The architecture of mouse and human antibody repertoires is defined by the sequence similarity networks of the clones that compose them. The major principles that define the architecture of antibody repertoires have remained largely unknown. Here, we establish a high-performance computing platform to construct large-scale networks from comprehensive human and murine antibody repertoire sequencing datasets (>100,000 unique sequences). Leveraging a network-based statistical framework, we identify three fundamental principles of antibody repertoire architecture: reproducibility, robustness and redundancy. Antibody repertoire networks are highly reproducible across individuals despite high antibody sequence dissimilarity. The architecture of antibody repertoires is robust to the removal of up to 50–90% of randomly selected clones, but fragile to the removal of public clones shared among individuals.
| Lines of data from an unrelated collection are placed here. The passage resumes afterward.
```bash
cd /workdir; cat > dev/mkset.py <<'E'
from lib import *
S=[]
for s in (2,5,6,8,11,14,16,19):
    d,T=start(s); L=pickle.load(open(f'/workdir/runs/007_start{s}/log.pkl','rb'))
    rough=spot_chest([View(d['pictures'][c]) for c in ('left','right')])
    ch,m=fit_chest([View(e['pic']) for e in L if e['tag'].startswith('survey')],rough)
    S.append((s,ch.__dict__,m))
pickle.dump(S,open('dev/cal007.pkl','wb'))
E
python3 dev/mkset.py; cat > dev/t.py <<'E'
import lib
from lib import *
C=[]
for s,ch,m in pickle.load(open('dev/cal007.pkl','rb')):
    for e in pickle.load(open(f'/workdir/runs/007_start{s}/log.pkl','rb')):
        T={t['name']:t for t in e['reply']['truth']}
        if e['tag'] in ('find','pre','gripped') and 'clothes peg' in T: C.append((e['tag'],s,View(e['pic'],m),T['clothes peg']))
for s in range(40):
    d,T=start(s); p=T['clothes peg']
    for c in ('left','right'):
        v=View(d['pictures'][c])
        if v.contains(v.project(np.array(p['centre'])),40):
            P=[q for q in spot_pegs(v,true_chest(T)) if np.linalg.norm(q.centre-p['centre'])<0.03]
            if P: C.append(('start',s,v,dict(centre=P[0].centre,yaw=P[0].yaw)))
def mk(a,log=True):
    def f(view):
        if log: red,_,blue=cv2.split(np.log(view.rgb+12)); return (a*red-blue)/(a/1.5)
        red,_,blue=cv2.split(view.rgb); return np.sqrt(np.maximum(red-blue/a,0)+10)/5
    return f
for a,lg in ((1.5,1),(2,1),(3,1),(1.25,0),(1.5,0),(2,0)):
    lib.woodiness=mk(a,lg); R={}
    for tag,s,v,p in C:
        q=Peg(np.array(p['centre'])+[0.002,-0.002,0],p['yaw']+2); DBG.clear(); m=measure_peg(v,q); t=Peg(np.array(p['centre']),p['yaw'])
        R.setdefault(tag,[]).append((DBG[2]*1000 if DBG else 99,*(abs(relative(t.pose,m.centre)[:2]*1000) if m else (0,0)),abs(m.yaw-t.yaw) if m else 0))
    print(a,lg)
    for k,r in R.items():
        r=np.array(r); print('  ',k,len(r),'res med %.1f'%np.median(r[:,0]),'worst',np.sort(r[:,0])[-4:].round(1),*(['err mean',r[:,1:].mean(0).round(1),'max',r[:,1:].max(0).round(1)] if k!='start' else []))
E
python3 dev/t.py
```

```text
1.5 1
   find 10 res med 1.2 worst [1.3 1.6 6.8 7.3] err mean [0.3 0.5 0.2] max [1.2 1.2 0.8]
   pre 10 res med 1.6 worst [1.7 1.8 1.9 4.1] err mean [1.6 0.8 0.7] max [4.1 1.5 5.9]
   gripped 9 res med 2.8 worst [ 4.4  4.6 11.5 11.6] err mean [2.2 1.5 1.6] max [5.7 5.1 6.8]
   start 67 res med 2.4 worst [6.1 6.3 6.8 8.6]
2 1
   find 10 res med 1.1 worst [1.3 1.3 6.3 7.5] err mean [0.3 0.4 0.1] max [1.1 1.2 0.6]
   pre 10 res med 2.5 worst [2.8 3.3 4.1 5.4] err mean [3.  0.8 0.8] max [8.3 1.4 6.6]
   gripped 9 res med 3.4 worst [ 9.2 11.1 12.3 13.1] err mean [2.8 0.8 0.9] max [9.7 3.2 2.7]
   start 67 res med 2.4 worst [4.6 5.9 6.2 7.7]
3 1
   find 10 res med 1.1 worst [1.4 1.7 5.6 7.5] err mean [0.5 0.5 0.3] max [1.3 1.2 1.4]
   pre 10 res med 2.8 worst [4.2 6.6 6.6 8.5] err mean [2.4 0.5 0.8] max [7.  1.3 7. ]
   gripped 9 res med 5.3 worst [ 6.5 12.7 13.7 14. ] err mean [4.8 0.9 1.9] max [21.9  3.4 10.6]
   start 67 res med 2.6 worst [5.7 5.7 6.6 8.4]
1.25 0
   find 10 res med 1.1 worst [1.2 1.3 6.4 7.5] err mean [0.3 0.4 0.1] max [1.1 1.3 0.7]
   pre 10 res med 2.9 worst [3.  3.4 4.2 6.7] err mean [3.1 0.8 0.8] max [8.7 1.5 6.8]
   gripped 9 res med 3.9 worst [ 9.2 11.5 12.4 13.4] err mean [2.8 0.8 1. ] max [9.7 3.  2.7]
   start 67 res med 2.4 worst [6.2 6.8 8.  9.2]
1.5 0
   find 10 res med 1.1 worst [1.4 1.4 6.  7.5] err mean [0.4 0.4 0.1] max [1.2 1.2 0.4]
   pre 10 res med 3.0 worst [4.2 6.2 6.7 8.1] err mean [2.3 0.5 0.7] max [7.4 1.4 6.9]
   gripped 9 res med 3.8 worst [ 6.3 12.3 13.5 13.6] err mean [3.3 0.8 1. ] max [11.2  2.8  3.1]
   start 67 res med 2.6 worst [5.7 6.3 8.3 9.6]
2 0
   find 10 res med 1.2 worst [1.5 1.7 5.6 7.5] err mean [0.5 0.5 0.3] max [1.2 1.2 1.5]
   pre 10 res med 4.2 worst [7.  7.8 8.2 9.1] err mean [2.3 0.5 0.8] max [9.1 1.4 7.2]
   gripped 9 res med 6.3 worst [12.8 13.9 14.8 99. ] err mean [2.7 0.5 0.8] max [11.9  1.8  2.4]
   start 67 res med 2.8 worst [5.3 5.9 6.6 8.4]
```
Finally, repertoire architecture is intrinsically redundant. Our analysis provides guidelines for the large-scale network analysis of immune repertoires and may be used in the future to define disease-associated and synthetic repertoires.

Suggested Citation

  • Enkelejda Miho & Rok Roškar & Victor Greiff & Sai T. Reddy, 2019. "Large-scale network analysis reveals the sequence space architecture of antibody repertoires," Nature Communications, Nature, vol. 10(1), pages 1-11, December.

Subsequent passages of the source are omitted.